This month Australia established a new Defense Space Command to develop its military space capabilities to protect intelligence, surveillance, and reconnaissance assets such as satellites against perceived adversaries such as China and Russia.
Australian Defense Minister Peter Dutton said that the new unit will expand Australia’s space capabilities and contribute to “a larger, collective effort among like-minded countries to ensure a safe, stable and secure space domain.”
Underscoring the importance of outer space in contemporary military operations, Australian Chief of the Defense Force General Angus Campbell stated that Australia “must be able to generate space power across the defense portfolio, supporting the joint force, whole of government, allies and international partners” and that the new Space Command must “also protect billions of dollars worth of commercial and military assets against space debris, collisions, and destructive acts.”
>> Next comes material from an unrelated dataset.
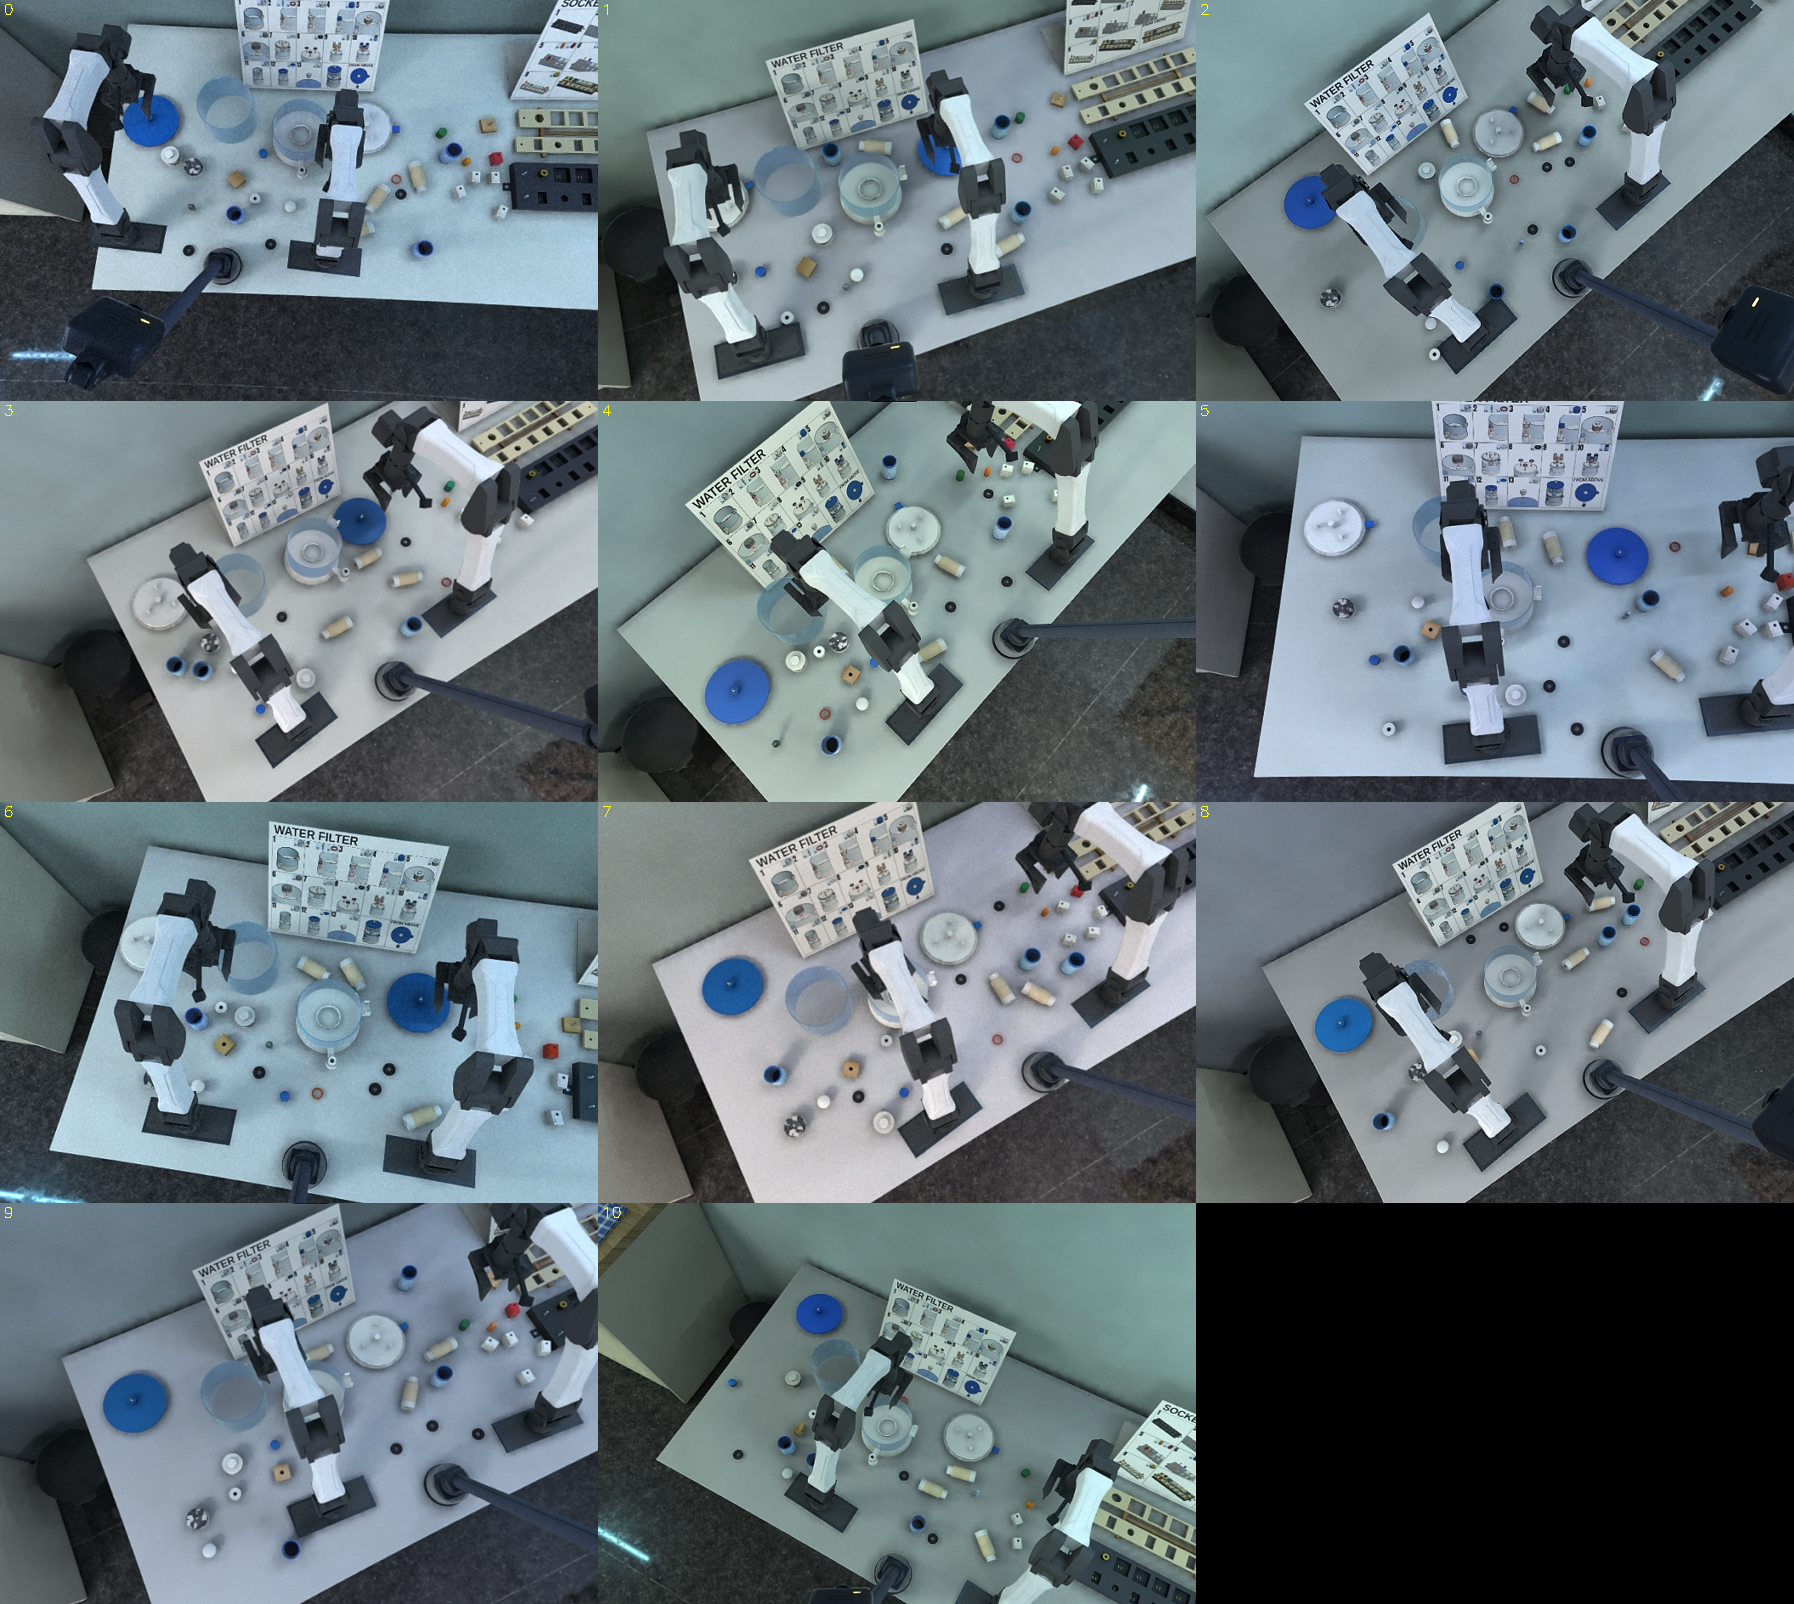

Defense Space Commander Air Vice-Marshal Cath Roberts said “space is the ultimate high ground” and that what Australia sees in space gives it an “unsurpassed advantage in surveillance and intelligence.” She also added that space will be central to future warfighting operations that use advanced hypersonic weapons, precision strike missiles and guided weapons.
Roberts mentioned that while Australia is “really tight” with the US and can rely on it to some extent, the nation needs to accelerate the development of its own space capabilities to deal with space threats.
This mirrors America’s establishment of its US Space Force under the previous Donald Trump administration. But unlike the US, which established a separate branch of service, Australia’s Defense Space Command combines space units of the Australian Army, Navy, Air Force, and private contractors.
While numbering over 100 people, the new unit is already investigating both reversible and irreversible methods to disable adversary space assets, including jamming from ground stations or using lasers to blind orbital satellites. However, Australia will not develop methods that produce destructive space debris such as anti-satellite (ASAT) missiles.
Another responsibility of the new command will be to ensure Australia’s satellite communications are resilient and cannot be easily disrupted or taken offline in a conflict. In that direction, Australia aims to build its own military communications satellites in a US$2.6 billion project, representing its first sovereign satellite program.
Perceived threats are on the horizon. China and Russia have fielded hypersonic weapons and ASAT capabilities that may potentially be used in a wider Pacific conflict that threatens Australia.

Hypersonic weapons fly at Mach 5 speeds and higher to evade current and future missile defenses. They also rely on extensive “kill chains”, which are the necessary things, people and processes involved in launching missiles and guiding them to their targets.
That said, Australia’s Defense Space Command can target the satellites that are critical links in these kill chains.
China has been developing ASAT weapons including missiles, kinetic kill vehicles, lasers, space early warning and target discrimination components since the 1960s under Project 640. In 1986, under Project 863, China may have developed lasers that can blind the optical equipment of reconnaissance satellites and laid the groundwork for laser-based ASAT weapons that can physically destroy military satellites.
In 2006, China reportedly illuminated a US satellite with a laser in an apparent ground-based ASAT weapons test. This test was followed in 2007 when China destroyed one of its inactive weather satellites with a ballistic missile.
Since then, China has developed multiple ASAT weapons, such as kinetic-kill missiles, ground-based lasers, orbiting space robots, space surveillance, satellite jammers, cyber capabilities and directed-energy weapons.
Russia’s ASAT weapons program began in the 1950s, with the proposal to use Moscow’s nuclear-tipped interceptor missiles against satellites. However, this was recognized as a poor option as the nuclear blast would also destroy all nearby friendly satellites.
In the 1960s, Russia tested a co-orbital ASAT weapon that was launched into the same orbit as the target satellite and moved close enough to destroy it with fragmentation. To date, this system remains Russia’s only dedicated ASAT weapon. Russia also explored other ASAT weapon concepts in the 1970s and 1980s, such as autocannon-armed space stations and aircraft-mounted lasers.
This year, Russia reportedly fielded its S-550 mobile ASAT system, which can hit spacecraft, ballistic missile re-entry vehicles and hypersonic targets. This mobile system exploits Russia’s huge territory to make ASAT launch locations more unpredictable.
These developments underscore the need for Australia to develop its own sovereign space capabilities, yet at the same time exercise strategic restraint so as not to accelerate a space arms race.